Time-gated iterative phase conjugation of reflected wave
Optics and Photonics Congress 2019
Abstract: Light energy needs to be delivered efficiently to a target object for optical bioimaging and photo-therapy. However, multiple light scattering in biological tissues reduce light energy delivered to a target object by means of wave diffusion. Here, we propose an iterative phase conjugation of the time-gated backscattered waves to enhance the efficiency of light energy delivery. Since the proposed method is much faster than the previous methods, it will facilitate the transfer of techniques to the in vivo applications.
1. Introduction
In the field of optical imaging and therapy, where light is used to diagnose or treat disease, it is important to deliver sufficient light energy to a target within the biological tissues. However, the tissues give rise to multiple light scattering and the spatial spread of the propagating waves as they are complex media composed of structures with various refractive indices. For this reason, the light energy delivered to a target object is steeply decreased with the increase of depth.
In previous study, we proposed methods of focusing light energy on the target inside the scattering medium by controlling multiple scattering waves [1, 2]. We delivered more than 10 times light energy to the target under the mouse skull without damaging to the skull. However, previous method requires the acquisition of thousands of images to construct the matrix, and the computation time increases exponentially with the increase of view field. Therefore, it is highly vulnerable to vibrations and movements occurring during measurements and computation.

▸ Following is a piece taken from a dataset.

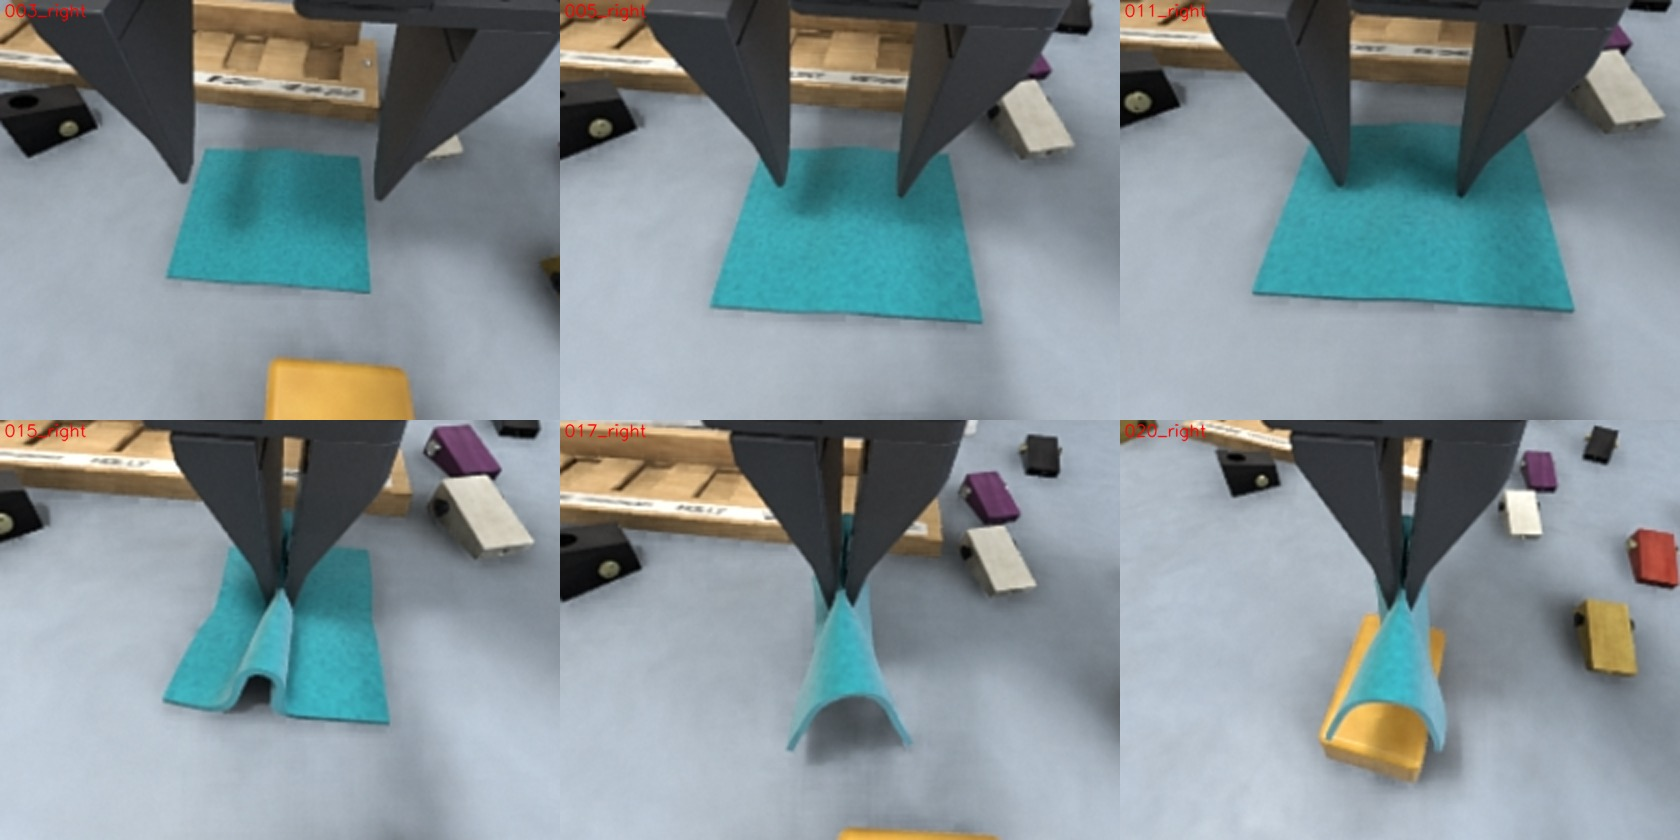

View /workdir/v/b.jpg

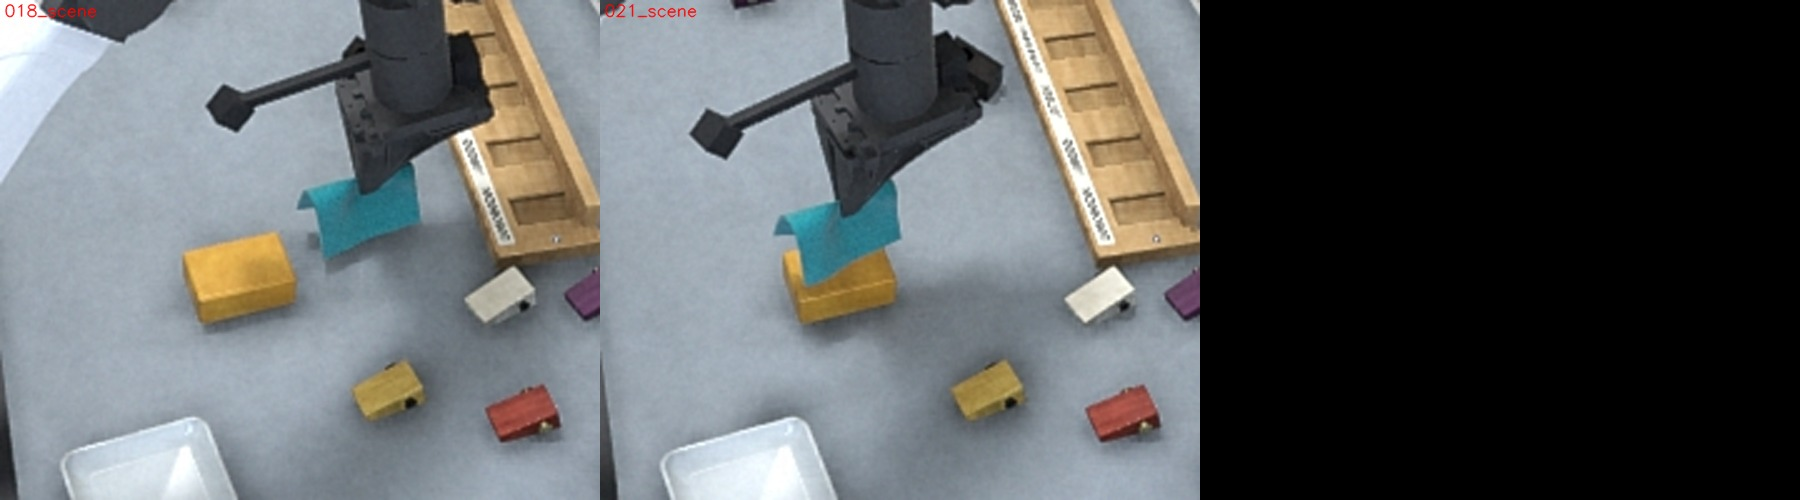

Here, we combine the phase conjugation with time-gated measurement to maximize the intensity of multiple scattering waves at the target object.
2. Experiment
2.1 Sample preparation
To demonstrate enhancing light energy delivered to the target object within a scattering medium, we placed a 10 μm-diameter silver disk embedded within 1 μm-thick polymethylmethacrylate(PMMA) layer. And, a 100 μm-thick mouse skull was placed on the silver disk target.
2.2 Experimental setup
We constructed a reflection-mode interference microscopy using an ultrafast Ti-sapphire laser (center wavelength: 780 nm, spectral bandwidth: 10 nm) as a light source. The wavefront of output beam was shaped by a spatial light modulator. We adjusted optical path length of the reference beam by a scanning mirror to choose gating time of the sample beam. A tilted reference beam was generated by a diffraction grating to measure the time-gated and complex-field images.
2.3 Experimental process
We measured backscattered field at the target flight time. Then, conjugated reflection phase was sent back to sample. By repeating this process iteratively, we found the pattern that can enhance light energy delivered to the target object.
2.4 Results
As shown in Fig.1, the intensity of time-gated reflection increased rapidly and saturated within 10 iterations. The target reflectance was over 10 times larger than initial random patterns, and the temporal response was enhanced at only target flight time as shown in Fig.2.
4. Figures
Fig.1. Reflection enhancement at the target
Fig.2. Reflection temporal response
4. Conclusion
We found the pattern of illumination that can effectively deliver energy up to the similar degree as the previous method, but with only a few rounds of image acquisitions. In doing so, the measurement time is shortened by hundreds times. In addition, since the pattern is updated at each step, the pattern changes adaptively to the vibrations or movements of sample. These advantages are expected to make the proposed method useful for real-time optical imaging or therapy.
References
[1] S. Jeong et. al., “Focusing of light energy inside a scattering medium by controlling the time-gated multiple light scattering,” Nat. Photonics, 12(5), 277-283 (2018).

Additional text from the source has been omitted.